Foi quando ouvi, distintamente, a voz de Tia Meméia conversando com Pombinha, a égua branca. E notei que Pombinha como que respondia, porque cada vez que Tia Meméia parava, dali um pouco a égua emitia uns relinchos suaves e longos.  Esquisito aquilo, mas na hora fiquei aliviado, porque isso significava que eu podia entrar na casa. Hesitei só um pouquinho, pensando no mau-caratismo do meu gesto, mas já que eu tinha chegado até aquele ponto, achei que não podia mais recuar. E entrei na casa. Que percorri, igualmente agachado e o pé ante pé, peça por peça.

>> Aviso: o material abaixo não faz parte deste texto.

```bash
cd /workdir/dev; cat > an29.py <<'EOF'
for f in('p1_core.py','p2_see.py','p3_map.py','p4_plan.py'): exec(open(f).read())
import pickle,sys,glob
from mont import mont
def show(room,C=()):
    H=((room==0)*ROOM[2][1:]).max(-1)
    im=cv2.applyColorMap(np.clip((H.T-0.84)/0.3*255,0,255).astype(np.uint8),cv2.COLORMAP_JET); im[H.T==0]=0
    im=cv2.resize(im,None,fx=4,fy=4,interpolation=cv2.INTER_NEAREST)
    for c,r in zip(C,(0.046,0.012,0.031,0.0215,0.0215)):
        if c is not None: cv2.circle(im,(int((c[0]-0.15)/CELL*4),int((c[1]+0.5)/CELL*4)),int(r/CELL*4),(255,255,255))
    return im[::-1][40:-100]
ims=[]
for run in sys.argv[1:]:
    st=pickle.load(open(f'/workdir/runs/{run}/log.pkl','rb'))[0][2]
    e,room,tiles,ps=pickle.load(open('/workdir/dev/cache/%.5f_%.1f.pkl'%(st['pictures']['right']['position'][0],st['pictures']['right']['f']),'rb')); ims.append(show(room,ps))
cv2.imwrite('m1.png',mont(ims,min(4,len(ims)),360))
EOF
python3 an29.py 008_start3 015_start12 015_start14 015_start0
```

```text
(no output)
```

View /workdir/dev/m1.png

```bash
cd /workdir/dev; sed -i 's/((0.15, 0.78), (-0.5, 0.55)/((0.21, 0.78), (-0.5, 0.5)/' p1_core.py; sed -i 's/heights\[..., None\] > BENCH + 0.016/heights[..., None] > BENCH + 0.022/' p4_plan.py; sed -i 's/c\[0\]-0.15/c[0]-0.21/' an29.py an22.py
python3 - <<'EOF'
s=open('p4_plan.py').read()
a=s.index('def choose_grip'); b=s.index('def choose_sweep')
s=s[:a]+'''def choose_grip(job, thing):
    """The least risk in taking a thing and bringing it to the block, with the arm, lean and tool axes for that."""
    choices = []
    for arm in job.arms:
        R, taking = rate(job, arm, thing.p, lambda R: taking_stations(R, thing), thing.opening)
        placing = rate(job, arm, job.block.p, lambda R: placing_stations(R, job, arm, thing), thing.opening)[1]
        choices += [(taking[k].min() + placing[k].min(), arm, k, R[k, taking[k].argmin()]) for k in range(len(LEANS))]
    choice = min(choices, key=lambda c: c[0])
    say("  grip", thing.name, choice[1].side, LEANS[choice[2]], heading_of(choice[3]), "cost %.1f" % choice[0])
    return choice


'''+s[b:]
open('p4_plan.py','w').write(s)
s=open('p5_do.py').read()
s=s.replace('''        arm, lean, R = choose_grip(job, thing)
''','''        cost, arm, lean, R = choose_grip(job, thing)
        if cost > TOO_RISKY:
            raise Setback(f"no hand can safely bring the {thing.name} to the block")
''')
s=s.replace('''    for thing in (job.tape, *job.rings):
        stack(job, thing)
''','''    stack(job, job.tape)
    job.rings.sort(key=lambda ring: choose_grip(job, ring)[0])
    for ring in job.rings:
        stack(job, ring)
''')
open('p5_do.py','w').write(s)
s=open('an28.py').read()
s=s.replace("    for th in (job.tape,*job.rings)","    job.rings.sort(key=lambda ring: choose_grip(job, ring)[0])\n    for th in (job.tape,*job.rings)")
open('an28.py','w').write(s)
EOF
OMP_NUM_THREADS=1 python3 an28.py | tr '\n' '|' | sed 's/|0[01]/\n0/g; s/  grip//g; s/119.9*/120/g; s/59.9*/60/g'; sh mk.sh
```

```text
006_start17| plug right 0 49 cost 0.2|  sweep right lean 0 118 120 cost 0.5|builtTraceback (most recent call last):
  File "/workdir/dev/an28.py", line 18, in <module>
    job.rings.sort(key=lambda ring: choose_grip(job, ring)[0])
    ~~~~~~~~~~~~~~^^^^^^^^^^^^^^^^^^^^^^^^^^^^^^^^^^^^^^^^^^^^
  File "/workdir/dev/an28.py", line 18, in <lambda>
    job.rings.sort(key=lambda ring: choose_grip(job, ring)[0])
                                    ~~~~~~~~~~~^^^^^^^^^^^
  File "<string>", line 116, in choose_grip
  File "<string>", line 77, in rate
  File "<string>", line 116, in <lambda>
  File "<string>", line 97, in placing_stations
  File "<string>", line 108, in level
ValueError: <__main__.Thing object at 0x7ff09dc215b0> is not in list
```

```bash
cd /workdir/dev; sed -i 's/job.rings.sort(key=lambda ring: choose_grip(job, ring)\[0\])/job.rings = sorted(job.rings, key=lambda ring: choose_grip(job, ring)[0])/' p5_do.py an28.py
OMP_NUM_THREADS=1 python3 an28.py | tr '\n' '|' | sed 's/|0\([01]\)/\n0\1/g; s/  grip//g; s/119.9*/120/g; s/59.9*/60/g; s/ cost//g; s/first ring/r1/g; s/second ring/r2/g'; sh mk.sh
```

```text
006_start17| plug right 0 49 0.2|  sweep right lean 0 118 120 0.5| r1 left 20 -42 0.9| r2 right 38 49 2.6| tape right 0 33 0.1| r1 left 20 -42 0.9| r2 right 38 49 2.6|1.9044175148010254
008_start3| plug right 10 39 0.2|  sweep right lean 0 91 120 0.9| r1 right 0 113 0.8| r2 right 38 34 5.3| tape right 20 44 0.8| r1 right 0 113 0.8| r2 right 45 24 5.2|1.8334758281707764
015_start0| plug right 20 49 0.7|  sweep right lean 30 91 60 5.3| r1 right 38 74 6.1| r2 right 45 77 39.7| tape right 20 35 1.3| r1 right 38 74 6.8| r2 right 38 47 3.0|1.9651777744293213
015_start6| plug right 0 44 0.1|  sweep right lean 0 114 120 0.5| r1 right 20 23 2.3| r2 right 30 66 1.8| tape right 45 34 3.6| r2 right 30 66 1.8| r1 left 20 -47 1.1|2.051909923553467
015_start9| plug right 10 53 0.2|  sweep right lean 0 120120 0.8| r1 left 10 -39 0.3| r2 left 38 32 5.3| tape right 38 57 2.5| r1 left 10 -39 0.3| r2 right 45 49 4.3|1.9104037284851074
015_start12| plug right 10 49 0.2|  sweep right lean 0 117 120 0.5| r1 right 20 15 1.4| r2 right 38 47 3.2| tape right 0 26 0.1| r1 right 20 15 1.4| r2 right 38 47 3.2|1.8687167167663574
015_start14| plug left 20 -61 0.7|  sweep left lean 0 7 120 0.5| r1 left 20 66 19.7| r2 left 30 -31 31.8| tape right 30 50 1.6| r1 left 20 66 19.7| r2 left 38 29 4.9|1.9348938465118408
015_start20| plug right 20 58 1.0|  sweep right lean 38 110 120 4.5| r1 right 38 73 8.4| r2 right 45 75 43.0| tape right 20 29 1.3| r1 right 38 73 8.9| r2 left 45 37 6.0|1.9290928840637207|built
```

E outra vez, agora para meu claro desapontamento, nenhum sinal de apetrechos de bruxa. Nenhum caldeirão, frascos com poções ou asas de morcego, nenhuma gaiola com corvos ou outros bichos, nem mesmo um gato preto, acompanhante fundamental de uma bruxa que se preze. Nada! Para variar, mais um monte de livros espalhados nos dois quartos. Havia também uma velha máquina de costura, que foi o mais que consegui encontrar de anormal. Finalmente entrei na cozinha, pequena e escrupulosamente limpa, com panelas areadas rebrilhantes penduradas numa parede. Nada de coisas de bruxa também.

E então a grande surpresa e o grande abalo: através da janela aberta da cozinha eu pude divisar Tia Meméia no quintal. Em frente a uma fogueira de lenha, mexendo um enorme caldeirão com uma grande pá de madeira. Ela mexia e cantava, aí parava a cantoria e conversava de novo com Pombinha – e a égua respondia, tenho certeza! E Tia Meméia mexia e remexia o caldeirão sem parar. E dele saía um vapor esbranquiçado e abundante, o que me assustou ainda mais.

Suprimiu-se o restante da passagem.